The stakeout looked to be a bust. Harper was a no-show, and the nursing home would soon shut its doors for the night. Jess finished the last of her cold coffee and stretched her aching back one more time. She’d moved the van down a side street and now sat steeped in the murky shadows of her vehicle. A bruise on her cheek throbbed with an aching heat, the aftermath of Pinzolo’s message from Nadir Beladi.

But Jess killed time by replaying the afternoon she’d spent with Harper’s father.

It had been a long day. Emotionally draining yet cathartic. Jess had told Max things she hadn’t even admitted to herself, knowing the one-way conversation had all the privacy of confessing to a priest. At the end of her visit, she had no delusions the truth would set her free, but it felt like a step in the right direction.
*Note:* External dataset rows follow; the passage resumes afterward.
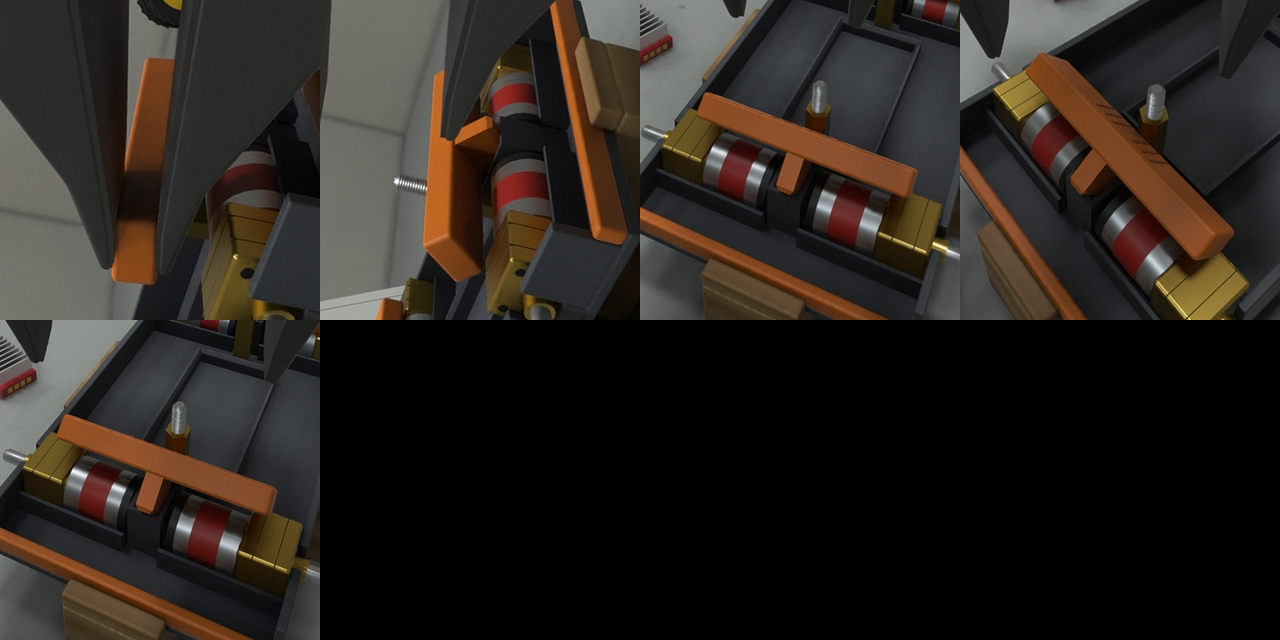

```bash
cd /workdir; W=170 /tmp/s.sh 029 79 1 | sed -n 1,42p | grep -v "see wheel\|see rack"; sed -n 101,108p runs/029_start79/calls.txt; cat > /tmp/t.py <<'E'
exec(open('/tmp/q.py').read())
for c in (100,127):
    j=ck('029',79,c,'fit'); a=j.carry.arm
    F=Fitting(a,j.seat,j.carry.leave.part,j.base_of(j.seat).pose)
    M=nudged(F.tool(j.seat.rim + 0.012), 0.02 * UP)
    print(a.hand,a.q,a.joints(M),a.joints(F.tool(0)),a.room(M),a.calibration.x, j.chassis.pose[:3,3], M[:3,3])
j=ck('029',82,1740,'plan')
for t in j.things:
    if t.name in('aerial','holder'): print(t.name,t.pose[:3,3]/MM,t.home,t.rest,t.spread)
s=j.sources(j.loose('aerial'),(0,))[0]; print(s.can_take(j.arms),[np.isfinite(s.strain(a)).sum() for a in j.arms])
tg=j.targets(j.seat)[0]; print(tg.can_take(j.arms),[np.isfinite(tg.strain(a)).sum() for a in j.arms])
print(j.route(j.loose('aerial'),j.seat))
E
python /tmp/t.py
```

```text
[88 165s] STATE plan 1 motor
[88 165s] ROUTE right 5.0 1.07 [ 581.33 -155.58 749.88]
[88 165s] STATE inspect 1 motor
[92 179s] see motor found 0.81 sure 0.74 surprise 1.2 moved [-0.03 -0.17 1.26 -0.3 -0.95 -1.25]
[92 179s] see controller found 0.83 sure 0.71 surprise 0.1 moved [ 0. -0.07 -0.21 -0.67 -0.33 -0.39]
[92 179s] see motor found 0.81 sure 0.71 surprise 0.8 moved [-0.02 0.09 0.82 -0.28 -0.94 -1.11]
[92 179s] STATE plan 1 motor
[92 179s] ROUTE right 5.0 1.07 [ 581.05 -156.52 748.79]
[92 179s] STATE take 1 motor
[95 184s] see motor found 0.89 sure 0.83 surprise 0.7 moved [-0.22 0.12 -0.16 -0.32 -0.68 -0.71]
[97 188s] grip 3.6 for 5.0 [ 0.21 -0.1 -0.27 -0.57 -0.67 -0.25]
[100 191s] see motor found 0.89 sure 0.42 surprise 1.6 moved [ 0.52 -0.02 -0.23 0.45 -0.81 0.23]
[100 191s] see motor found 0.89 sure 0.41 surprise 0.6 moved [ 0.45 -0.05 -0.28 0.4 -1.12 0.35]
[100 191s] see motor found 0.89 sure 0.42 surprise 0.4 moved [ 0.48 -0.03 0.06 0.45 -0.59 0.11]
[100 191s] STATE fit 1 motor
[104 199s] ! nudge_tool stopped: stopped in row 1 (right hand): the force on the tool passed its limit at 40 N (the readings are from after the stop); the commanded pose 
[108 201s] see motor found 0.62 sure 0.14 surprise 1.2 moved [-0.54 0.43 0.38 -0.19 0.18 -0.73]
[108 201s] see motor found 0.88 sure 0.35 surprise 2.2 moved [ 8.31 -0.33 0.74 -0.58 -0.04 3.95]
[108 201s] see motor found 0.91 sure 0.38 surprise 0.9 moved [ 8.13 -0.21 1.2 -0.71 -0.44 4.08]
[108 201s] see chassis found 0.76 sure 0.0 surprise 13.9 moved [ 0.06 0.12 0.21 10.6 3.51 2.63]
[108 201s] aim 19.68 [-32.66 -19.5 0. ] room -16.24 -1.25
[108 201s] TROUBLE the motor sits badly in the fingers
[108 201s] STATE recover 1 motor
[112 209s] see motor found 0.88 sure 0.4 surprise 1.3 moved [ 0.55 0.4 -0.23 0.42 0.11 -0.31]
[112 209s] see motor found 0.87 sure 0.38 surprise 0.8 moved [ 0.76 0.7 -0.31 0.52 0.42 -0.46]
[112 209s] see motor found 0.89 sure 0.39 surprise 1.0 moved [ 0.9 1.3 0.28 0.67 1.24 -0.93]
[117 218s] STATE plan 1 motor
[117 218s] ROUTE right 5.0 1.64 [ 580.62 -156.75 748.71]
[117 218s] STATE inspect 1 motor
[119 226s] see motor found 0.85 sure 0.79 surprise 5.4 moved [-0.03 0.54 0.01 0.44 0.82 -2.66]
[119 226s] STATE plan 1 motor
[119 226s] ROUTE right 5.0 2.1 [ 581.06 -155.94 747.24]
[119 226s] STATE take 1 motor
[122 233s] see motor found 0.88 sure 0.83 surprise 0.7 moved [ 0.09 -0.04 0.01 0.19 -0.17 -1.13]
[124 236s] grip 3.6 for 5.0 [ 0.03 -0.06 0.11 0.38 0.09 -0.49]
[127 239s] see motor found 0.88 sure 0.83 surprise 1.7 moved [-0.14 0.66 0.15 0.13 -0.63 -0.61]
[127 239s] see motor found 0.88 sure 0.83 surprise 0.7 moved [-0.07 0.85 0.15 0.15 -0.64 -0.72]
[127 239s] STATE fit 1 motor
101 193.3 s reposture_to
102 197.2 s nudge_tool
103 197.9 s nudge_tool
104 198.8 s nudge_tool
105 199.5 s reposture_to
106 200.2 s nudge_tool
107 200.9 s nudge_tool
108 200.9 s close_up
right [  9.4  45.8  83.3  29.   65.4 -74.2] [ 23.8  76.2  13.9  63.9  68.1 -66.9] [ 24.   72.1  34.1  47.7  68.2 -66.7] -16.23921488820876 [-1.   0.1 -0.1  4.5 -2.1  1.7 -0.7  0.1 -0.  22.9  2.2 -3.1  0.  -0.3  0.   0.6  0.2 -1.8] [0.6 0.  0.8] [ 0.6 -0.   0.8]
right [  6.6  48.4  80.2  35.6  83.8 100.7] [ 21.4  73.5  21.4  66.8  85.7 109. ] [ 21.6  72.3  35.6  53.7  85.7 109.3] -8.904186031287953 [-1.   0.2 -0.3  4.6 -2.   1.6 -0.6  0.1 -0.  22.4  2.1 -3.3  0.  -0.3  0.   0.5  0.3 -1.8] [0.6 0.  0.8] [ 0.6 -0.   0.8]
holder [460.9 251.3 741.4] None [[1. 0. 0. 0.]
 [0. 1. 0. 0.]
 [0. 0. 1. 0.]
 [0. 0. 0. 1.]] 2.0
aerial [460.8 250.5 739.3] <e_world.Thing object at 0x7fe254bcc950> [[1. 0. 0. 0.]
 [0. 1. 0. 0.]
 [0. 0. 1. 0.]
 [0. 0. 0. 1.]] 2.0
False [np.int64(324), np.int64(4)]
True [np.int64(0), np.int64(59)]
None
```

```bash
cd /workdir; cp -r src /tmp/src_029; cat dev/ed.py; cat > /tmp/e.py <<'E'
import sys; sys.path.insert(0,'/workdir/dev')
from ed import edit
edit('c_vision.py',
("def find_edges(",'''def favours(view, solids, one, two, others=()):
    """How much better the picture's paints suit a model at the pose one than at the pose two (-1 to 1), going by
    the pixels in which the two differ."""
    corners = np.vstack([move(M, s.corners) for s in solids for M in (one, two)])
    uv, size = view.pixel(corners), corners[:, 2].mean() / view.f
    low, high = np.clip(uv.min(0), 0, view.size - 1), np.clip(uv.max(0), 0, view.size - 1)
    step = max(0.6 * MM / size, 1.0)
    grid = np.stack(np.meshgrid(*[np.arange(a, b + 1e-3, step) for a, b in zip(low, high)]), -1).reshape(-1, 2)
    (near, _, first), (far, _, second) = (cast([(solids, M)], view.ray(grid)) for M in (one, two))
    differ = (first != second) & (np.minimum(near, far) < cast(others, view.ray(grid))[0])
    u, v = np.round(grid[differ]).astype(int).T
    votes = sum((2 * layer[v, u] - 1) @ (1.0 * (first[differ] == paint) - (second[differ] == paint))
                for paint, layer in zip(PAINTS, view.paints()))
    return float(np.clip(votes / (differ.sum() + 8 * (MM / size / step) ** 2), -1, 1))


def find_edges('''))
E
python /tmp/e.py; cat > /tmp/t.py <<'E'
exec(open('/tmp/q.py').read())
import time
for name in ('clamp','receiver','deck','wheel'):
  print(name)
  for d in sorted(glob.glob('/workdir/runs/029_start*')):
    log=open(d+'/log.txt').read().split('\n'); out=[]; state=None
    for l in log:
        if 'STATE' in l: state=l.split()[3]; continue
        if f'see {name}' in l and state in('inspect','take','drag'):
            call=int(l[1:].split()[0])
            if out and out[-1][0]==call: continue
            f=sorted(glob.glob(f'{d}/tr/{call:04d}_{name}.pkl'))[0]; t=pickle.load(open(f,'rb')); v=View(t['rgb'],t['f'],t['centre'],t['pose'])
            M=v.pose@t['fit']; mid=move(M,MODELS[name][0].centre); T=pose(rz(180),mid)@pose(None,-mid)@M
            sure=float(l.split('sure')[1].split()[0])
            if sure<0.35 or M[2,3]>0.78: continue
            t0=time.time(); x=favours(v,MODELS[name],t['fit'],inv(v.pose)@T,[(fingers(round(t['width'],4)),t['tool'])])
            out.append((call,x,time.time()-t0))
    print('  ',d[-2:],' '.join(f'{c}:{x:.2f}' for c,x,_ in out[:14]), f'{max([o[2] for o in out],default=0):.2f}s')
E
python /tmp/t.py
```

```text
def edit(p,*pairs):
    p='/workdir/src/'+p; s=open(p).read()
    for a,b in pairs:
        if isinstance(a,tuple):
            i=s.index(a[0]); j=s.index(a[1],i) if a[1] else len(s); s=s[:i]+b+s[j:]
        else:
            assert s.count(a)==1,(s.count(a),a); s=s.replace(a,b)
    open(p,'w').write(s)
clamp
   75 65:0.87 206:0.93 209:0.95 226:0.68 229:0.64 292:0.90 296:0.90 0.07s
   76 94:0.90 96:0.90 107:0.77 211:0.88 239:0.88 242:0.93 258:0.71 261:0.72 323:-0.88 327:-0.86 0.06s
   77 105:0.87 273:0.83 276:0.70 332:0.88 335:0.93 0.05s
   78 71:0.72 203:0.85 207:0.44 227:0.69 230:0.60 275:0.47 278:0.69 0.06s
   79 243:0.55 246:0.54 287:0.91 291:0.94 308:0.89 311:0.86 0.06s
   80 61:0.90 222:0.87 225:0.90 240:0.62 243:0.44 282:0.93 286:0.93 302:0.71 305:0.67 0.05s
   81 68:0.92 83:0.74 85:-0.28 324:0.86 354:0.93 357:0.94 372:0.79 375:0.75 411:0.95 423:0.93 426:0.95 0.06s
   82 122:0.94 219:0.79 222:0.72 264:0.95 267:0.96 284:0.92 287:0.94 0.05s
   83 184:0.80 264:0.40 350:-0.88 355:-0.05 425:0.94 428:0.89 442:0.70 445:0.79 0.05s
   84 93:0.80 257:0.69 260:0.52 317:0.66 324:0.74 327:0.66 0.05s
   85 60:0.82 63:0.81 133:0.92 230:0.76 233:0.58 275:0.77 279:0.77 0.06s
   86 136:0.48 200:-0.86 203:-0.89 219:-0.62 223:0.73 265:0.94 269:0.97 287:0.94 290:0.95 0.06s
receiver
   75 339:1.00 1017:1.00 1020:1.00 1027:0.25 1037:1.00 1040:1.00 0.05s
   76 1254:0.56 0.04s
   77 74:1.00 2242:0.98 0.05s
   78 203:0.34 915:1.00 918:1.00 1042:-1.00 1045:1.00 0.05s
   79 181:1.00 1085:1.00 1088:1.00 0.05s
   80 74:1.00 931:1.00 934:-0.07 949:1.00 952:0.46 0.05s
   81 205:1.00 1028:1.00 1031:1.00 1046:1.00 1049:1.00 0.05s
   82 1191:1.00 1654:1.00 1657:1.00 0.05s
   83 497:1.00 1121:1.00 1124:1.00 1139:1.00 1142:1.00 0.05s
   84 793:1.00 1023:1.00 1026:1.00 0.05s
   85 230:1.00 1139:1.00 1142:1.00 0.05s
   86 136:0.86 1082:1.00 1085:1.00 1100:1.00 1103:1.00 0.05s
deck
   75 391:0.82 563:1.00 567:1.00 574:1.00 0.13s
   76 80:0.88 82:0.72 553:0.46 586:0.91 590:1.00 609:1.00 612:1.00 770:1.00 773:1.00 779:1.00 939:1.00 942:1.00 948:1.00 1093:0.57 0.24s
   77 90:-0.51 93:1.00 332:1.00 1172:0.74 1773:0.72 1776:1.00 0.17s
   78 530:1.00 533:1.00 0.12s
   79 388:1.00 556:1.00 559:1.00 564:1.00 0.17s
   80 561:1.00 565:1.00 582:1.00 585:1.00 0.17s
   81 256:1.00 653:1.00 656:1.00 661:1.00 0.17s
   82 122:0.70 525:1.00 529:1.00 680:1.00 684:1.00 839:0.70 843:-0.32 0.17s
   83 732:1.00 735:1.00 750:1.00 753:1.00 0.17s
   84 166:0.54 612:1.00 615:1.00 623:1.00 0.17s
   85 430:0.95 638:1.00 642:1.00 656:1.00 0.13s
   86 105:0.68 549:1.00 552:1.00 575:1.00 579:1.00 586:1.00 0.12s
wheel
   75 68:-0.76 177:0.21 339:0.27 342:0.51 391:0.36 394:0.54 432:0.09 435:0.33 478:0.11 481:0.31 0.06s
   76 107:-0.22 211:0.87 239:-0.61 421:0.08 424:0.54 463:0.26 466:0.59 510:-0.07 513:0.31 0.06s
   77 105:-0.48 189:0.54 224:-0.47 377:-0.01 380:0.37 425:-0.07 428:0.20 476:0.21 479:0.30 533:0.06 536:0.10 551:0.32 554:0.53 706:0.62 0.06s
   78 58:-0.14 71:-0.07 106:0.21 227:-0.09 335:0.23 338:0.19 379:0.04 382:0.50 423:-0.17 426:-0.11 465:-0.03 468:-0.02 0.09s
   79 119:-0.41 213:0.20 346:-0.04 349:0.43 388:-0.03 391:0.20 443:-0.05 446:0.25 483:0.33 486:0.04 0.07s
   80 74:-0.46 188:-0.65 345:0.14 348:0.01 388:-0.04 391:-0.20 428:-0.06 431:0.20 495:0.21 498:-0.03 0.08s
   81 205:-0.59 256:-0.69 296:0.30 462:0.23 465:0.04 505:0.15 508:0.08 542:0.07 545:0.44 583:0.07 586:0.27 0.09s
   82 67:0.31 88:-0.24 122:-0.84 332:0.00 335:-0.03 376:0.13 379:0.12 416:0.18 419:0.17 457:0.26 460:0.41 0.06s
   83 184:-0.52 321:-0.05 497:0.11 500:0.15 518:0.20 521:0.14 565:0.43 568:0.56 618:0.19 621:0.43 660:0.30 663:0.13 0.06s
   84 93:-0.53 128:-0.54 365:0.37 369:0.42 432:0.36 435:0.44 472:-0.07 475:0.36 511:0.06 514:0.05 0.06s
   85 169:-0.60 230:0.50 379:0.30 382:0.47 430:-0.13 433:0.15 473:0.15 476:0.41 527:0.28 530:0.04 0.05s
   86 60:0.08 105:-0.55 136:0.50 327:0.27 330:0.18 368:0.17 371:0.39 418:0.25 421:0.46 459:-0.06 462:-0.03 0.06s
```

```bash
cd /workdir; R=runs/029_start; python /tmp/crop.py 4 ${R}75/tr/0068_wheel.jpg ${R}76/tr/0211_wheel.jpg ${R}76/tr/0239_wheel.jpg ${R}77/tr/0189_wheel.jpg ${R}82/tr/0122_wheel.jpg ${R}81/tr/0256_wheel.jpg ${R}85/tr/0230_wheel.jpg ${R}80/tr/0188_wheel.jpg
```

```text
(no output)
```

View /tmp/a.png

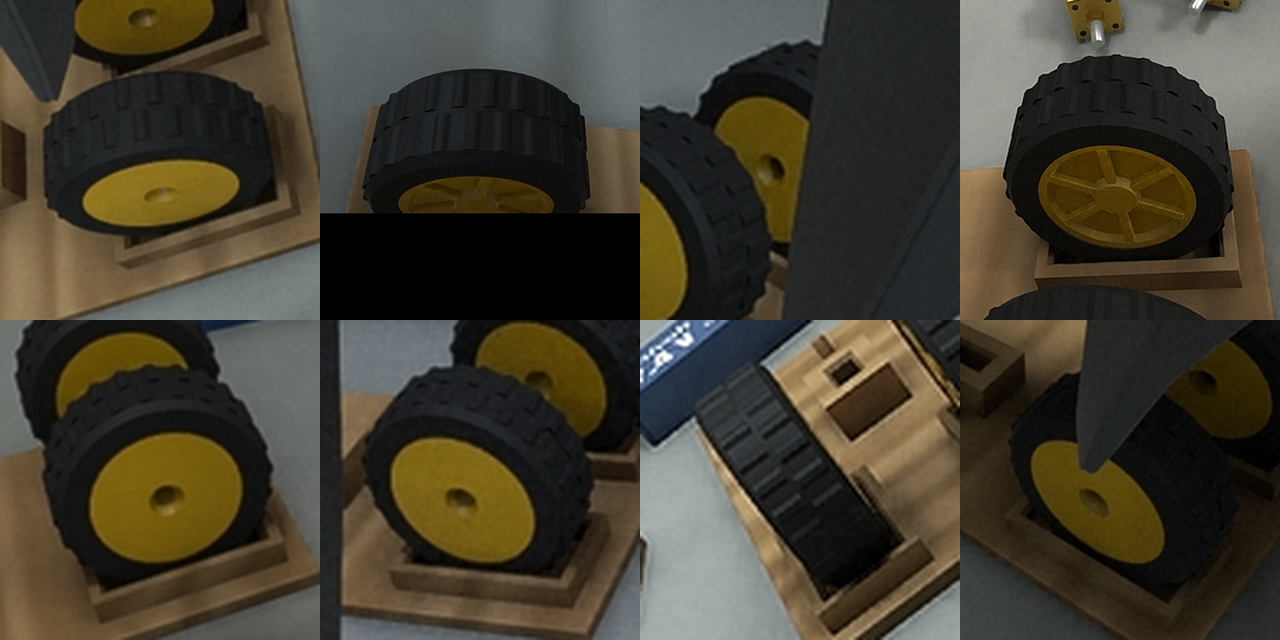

When she was a kid, the counseling sessions provided by the state had seemed like nothing more than a requirement, a box for an adult to check on a form. She preferred silence and isolation to the lip service of a state- provided psychiatrist. But after all these years, she felt ready to reopen the wounds that had never healed because talking to Max had been her choice.

The rush of emotions, old and new, had been instigated by Seth’s impact on her life. She was still grappling with those feelings when she noticed movement at the entrance to the nursing home. With binoculars, she confirmed the night nurse had shut the front doors for the evening. Visiting hours were officially over, and Harper hadn’t made an appearance. She took a deep breath and reached for the key dangling in the ignition to give it a turn when her cell phone rang.

“Yeah.”

Without any semblance of a greeting, Alexa got down to it. “You do realize I still have that tracking beacon on your van, right?”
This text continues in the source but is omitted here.